Par déclaration du 22 septembre 2023, la société IDN Events a interjeté appel de ce jugement.
*****
Par conclusions récapitulatives notifiées par voie électronique le 10 septembre 2024, la société IDN Events demande à la cour de :
infirmer le jugement rendu par le tribunal de commerce d’Evry le 8 septembre 2023 dans les termes de la déclaration d’appel du 22 septembre 2023, en ce qu’il a :
« débouté la société IDN Events de sa demande de nullité du rapport du cabinet [P] daté du 17 février 2022 ;
débouté la société IDN Events de sa demande d’écarter des débats le rapport du cabinet [P] daté du 17 février 2022 ;
débouté la société IDN Events de sa demande de communication des documents sur lesquels a travaillé le cabinet [P] ;
reporté au 6 janvier 2019 la date de cessation des paiements de la société IDN Events, initialement fixée au 1er octobre 2019 ;
débouté la société IDN Events de sa demande au titre de l’article 700 du code de procédure civile » ;
Statuant à nouveau,
A titre principal,
Prononcer la nullité du rapport de fin de mission du cabinet [P] du 17 février 2022 ;
A titre subsidiaire,
Ecarter des débats le rapport de fin de mission du cabinet [P] du 17 février 2022 ;
A titre très subsidiaire,
Ordonner à Me [H] [U], es-qualités, de communiquer à la partie adverse et aux débats en format exploitable (PDF ou papier) :
l’intégralité des documents sur lesquels le cabinet [P] a travaillé, et notamment :
fichiers d’écritures comptables (FEC) pour les années 2017 à 2019 ;
documents comptables au format PDF de 2014 à 2020 (balances, grands-livres, journaux) récupérés par la société d’archivage dans les locaux de la société IDN Events avant sa liquidation ;
relevés des comptes bancaires 2019/2020 de la société IDN Events ;
Assortir cette obligation d’une astreinte de 250 euros par jour de retard et par catégorie de documents ;
En tout état de cause,
Débouter Me [H] [U] de ses demandes, fins et conclusions ;
Condamner Me [H] [U] es-qualités à verser à la société IDN Events une somme de 4 000 euros au titre de l’article 700 du code de procédure civile ;
Condamner Me [H] [U] es-qualités aux entiers dépens.

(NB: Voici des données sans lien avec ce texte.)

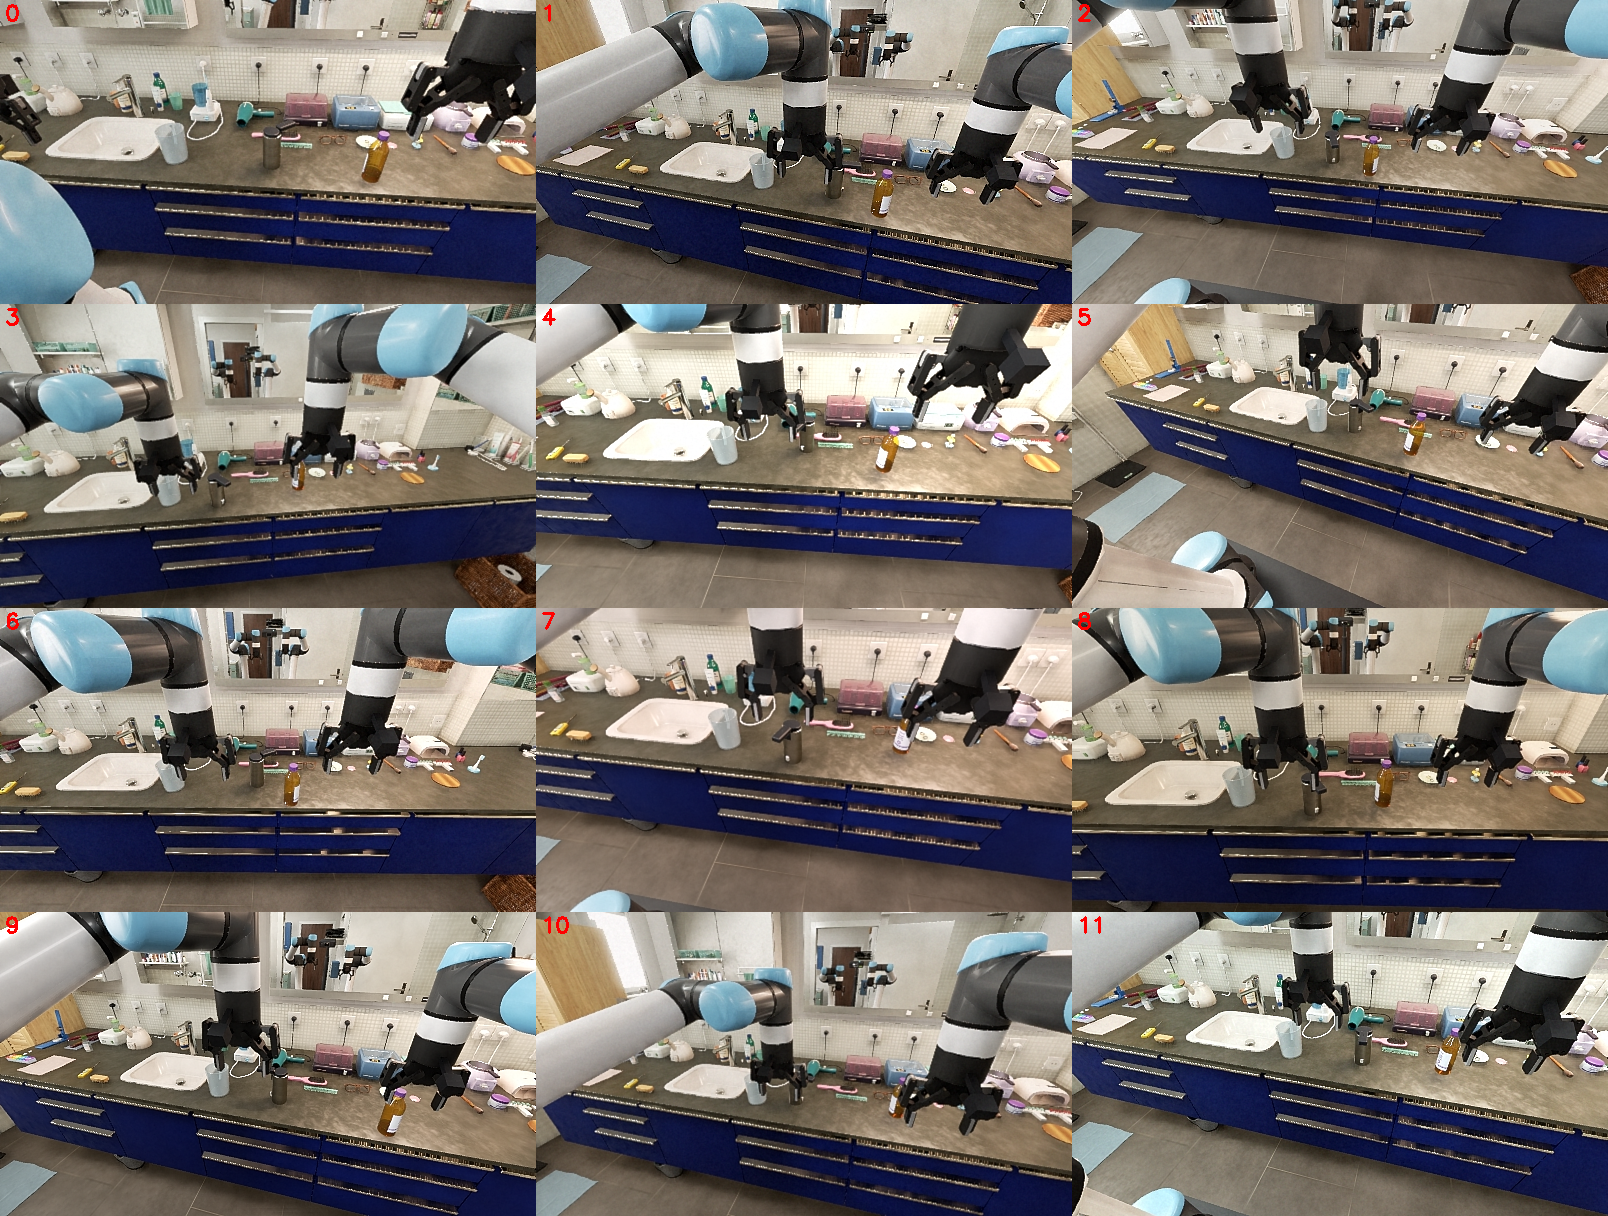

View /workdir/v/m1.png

Par conclusions notifiées par voie électronique le 25 septembre 2024, Me [H] [U], agissant en qualité de liquidateur, demande à la cour de :
confirmer le jugement du tribunal de commerce d’Evry du 8 septembre 2023 en ce qu’il a :
« débouté la société IDN Events de sa demande de nullité du rapport du cabinet [P] daté du 17 février 2022 ;
débouté la société IDN Events de sa demande d’écarter des débats le rapport du cabinet [P] daté du 17 février 2022 ;
débouté la société IDN Events de sa demande de communication des documents sur lesquels a travaillé le cabinet [P] ;
reporté au 6 janvier 2019 la date de cessation des paiements de la société IDN Events, initialement fixée au 1er octobre 2019 ;
dit que le présent jugement sera publié conformément à l’article R. 621-8 du code de commerce ;
débouté la société IDN Events de sa demande au titre de l’article 700 du code de procédure civile ;
réservé les dépens en frais privilégiés de la procédure. »
Ordonner l’accomplissement des formalités de publicité prescrites par la loi ;
Ordonner l’emploi des dépens en frais privilégiés de procédure collective.
Pour un exposé plus détaillé des faits, de la procédure, des moyens et prétentions des parties, la cour renvoie aux écritures déposées.
*****
La clôture de l’instruction a été prononcée le 26 septembre 2024.
*****
MOTIFS DE LA DECISION
La demande de rejet de report de la date de cessation des paiements étant principalement fondée sur le rapport établi par le cabinet [P] & Associés désigné par le juge-commissaire, il convient, avant de statuer sur le fond, de répondre aux prétentions relatives à la nullité dudit rapport, à la demande tendant à la voir écarté des débats et, enfin, à la demande de communication de pièces faites par la société IDN Events.
Sur la nullité du rapport du cabinet [P] & Associés.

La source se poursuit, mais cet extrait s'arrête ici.